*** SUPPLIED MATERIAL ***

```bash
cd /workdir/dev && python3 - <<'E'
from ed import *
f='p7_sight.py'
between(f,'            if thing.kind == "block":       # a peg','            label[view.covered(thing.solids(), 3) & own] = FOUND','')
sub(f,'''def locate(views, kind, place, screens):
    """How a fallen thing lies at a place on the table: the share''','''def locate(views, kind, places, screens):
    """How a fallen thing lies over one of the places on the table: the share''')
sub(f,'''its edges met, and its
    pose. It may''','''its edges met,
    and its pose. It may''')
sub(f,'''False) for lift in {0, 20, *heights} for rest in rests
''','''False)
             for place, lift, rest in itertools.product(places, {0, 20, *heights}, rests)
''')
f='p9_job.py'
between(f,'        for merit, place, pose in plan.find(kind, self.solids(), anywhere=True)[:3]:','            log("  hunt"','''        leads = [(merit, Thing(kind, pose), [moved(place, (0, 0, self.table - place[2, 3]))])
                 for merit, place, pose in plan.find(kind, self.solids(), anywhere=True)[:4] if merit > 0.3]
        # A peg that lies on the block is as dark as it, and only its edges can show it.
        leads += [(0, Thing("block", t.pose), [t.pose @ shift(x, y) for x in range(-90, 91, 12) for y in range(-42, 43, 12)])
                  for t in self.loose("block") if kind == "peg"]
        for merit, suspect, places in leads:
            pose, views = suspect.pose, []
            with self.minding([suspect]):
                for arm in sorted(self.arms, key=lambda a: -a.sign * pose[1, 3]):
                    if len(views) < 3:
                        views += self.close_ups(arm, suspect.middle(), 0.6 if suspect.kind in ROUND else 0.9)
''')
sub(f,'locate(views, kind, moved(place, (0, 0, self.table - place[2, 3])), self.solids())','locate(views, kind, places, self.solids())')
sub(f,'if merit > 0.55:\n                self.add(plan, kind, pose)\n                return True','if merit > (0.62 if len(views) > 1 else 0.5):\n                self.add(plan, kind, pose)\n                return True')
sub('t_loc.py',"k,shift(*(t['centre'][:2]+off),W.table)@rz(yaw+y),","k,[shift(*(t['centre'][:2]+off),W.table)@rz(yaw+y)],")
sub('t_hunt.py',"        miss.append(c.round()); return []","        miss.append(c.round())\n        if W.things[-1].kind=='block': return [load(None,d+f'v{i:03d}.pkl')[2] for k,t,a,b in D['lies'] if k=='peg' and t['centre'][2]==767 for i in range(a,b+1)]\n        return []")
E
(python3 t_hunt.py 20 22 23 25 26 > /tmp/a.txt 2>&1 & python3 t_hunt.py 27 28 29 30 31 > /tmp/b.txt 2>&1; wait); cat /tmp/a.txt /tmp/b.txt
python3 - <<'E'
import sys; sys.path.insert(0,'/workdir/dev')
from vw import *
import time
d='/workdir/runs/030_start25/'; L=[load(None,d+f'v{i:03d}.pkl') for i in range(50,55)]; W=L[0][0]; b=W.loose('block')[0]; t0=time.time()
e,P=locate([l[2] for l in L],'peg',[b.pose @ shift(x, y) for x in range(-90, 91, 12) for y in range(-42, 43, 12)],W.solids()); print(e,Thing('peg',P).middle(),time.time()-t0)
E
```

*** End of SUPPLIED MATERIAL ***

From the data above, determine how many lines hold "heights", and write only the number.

2